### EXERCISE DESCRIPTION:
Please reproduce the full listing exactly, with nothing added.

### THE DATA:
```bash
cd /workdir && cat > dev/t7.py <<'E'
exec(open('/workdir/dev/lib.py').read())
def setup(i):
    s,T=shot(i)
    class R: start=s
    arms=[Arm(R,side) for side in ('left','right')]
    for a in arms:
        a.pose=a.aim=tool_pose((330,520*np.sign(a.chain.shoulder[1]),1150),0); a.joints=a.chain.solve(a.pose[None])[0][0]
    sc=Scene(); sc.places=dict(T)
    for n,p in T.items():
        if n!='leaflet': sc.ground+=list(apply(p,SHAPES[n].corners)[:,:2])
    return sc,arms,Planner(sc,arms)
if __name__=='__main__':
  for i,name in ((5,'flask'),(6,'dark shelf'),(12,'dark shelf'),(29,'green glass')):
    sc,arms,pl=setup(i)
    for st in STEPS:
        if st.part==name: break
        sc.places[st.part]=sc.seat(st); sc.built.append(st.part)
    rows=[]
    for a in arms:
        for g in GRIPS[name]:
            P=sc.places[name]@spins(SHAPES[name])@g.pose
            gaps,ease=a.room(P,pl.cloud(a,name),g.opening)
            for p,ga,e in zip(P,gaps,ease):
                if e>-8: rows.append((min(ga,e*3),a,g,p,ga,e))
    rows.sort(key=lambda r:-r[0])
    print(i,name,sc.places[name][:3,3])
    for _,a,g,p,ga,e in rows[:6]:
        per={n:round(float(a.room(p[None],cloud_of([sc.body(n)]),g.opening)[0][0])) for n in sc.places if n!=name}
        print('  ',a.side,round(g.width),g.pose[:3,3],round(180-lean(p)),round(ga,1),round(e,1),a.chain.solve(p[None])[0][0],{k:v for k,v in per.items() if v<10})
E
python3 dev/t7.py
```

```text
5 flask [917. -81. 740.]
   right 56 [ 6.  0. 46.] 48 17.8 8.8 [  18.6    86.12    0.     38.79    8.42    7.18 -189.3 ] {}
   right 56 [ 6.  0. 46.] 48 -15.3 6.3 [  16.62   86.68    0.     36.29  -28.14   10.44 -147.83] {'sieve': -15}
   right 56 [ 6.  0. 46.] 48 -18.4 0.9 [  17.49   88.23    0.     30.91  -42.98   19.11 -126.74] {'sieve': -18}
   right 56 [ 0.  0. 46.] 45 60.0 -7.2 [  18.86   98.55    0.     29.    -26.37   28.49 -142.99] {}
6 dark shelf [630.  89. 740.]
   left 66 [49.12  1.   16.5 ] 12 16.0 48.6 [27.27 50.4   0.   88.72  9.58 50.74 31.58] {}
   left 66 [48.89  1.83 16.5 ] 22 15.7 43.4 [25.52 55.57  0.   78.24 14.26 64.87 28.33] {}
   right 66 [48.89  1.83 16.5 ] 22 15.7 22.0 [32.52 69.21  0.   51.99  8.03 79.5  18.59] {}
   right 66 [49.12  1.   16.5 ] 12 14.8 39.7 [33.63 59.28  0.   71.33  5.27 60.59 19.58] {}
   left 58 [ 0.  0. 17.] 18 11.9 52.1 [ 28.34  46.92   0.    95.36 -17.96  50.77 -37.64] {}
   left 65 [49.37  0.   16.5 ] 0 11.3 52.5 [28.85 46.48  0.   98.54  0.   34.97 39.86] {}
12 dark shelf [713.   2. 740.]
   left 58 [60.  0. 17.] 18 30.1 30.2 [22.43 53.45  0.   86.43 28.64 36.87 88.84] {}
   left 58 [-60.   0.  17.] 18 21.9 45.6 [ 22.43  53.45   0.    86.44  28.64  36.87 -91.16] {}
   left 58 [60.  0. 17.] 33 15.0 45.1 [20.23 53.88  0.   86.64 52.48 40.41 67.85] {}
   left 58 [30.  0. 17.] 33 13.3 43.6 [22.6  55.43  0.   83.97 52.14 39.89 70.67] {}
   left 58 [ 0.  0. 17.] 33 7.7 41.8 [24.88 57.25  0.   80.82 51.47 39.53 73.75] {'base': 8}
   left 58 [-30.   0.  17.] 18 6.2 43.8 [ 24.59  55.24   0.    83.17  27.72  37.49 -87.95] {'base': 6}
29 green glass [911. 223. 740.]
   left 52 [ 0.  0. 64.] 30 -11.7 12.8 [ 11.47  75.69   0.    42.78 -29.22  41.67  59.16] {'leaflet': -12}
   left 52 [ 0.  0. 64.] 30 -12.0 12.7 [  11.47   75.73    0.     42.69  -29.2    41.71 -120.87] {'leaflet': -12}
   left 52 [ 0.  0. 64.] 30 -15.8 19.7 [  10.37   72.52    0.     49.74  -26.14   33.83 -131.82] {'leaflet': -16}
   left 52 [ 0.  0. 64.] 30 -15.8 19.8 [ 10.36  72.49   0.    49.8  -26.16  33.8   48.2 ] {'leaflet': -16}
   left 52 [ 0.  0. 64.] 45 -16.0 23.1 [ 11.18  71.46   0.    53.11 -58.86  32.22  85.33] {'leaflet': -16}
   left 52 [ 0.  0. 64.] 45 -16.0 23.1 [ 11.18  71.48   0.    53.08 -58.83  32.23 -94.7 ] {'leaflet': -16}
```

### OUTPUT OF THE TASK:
```bash
cd /workdir && cat > dev/t7.py <<'E'
exec(open('/workdir/dev/lib.py').read())
def setup(i):
    s,T=shot(i)
    class R: start=s
    arms=[Arm(R,side) for side in ('left','right')]
    for a in arms:
        a.pose=a.aim=tool_pose((330,520*np.sign(a.chain.shoulder[1]),1150),0); a.joints=a.chain.solve(a.pose[None])[0][0]
    sc=Scene(); sc.places=dict(T)
    for n,p in T.items():
        if n!='leaflet': sc.ground+=list(apply(p,SHAPES[n].corners)[:,:2])
    return sc,arms,Planner(sc,arms)
if __name__=='__main__':
  for i,name in ((5,'flask'),(6,'dark shelf'),(12,'dark shelf'),(29,'green glass')):
    sc,arms,pl=setup(i)
    for st in STEPS:
        if st.part==name: break
        sc.places[st.part]=sc.seat(st); sc.built.append(st.part)
    rows=[]
    for a in arms:
        for g in GRIPS[name]:
            P=sc.places[name]@spins(SHAPES[name])@g.pose
            gaps,ease=a.room(P,pl.cloud(a,name),g.opening)
            for p,ga,e in zip(P,gaps,ease):
                if e>-8: rows.append((min(ga,e*3),a,g,p,ga,e))
    rows.sort(key=lambda r:-r[0])
    print(i,name,sc.places[name][:3,3])
    for _,a,g,p,ga,e in rows[:6]:
        per={n:round(float(a.room(p[None],cloud_of([sc.body(n)]),g.opening)[0][0])) for n in sc.places if n!=name}
        print('  ',a.side,round(g.width),g.pose[:3,3],round(180-lean(p)),round(ga,1),round(e,1),a.chain.solve(p[None])[0][0],{k:v for k,v in per.items() if v<10})
E
python3 dev/t7.py
```

```text
5 flask [917. -81. 740.]
   right 56 [ 6.  0. 46.] 48 17.8 8.8 [  18.6    86.12    0.     38.79    8.42    7.18 -189.3 ] {}
   right 56 [ 6.  0. 46.] 48 -15.3 6.3 [  16.62   86.68    0.     36.29  -28.14   10.44 -147.83] {'sieve': -15}
   right 56 [ 6.  0. 46.] 48 -18.4 0.9 [  17.49   88.23    0.     30.91  -42.98   19.11 -126.74] {'sieve': -18}
   right 56 [ 0.  0. 46.] 45 60.0 -7.2 [  18.86   98.55    0.     29.    -26.37   28.49 -142.99] {}
6 dark shelf [630.  89. 740.]
   left 66 [49.12  1.   16.5 ] 12 16.0 48.6 [27.27 50.4   0.   88.72  9.58 50.74 31.58] {}
   left 66 [48.89  1.83 16.5 ] 22 15.7 43.4 [25.52 55.57  0.   78.24 14.26 64.87 28.33] {}
   right 66 [48.89  1.83 16.5 ] 22 15.7 22.0 [32.52 69.21  0.   51.99  8.03 79.5  18.59] {}
   right 66 [49.12  1.   16.5 ] 12 14.8 39.7 [33.63 59.28  0.   71.33  5.27 60.59 19.58] {}
   left 58 [ 0.  0. 17.] 18 11.9 52.1 [ 28.34  46.92   0.    95.36 -17.96  50.77 -37.64] {}
   left 65 [49.37  0.   16.5 ] 0 11.3 52.5 [28.85 46.48  0.   98.54  0.   34.97 39.86] {}
12 dark shelf [713.   2. 740.]
   left 58 [60.  0. 17.] 18 30.1 30.2 [22.43 53.45  0.   86.43 28.64 36.87 88.84] {}
   left 58 [-60.   0.  17.] 18 21.9 45.6 [ 22.43  53.45   0.    86.44  28.64  36.87 -91.16] {}
   left 58 [60.  0. 17.] 33 15.0 45.1 [20.23 53.88  0.   86.64 52.48 40.41 67.85] {}
   left 58 [30.  0. 17.] 33 13.3 43.6 [22.6  55.43  0.   83.97 52.14 39.89 70.67] {}
   left 58 [ 0.  0. 17.] 33 7.7 41.8 [24.88 57.25  0.   80.82 51.47 39.53 73.75] {'base': 8}
   left 58 [-30.   0.  17.] 18 6.2 43.8 [ 24.59  55.24   0.    83.17  27.72  37.49 -87.95] {'base': 6}
29 green glass [911. 223. 740.]
   left 52 [ 0.  0. 64.] 30 -11.7 12.8 [ 11.47  75.69   0.    42.78 -29.22  41.67  59.16] {'leaflet': -12}
   left 52 [ 0.  0. 64.] 30 -12.0 12.7 [  11.47   75.73    0.     42.69  -29.2    41.71 -120.87] {'leaflet': -12}
   left 52 [ 0.  0. 64.] 30 -15.8 19.7 [  10.37   72.52    0.     49.74  -26.14   33.83 -131.82] {'leaflet': -16}
   left 52 [ 0.  0. 64.] 30 -15.8 19.8 [ 10.36  72.49   0.    49.8  -26.16  33.8   48.2 ] {'leaflet': -16}
   left 52 [ 0.  0. 64.] 45 -16.0 23.1 [ 11.18  71.46   0.    53.11 -58.86  32.22  85.33] {'leaflet': -16}
   left 52 [ 0.  0. 64.] 45 -16.0 23.1 [ 11.18  71.48   0.    53.08 -58.83  32.23 -94.7 ] {'leaflet': -16}
```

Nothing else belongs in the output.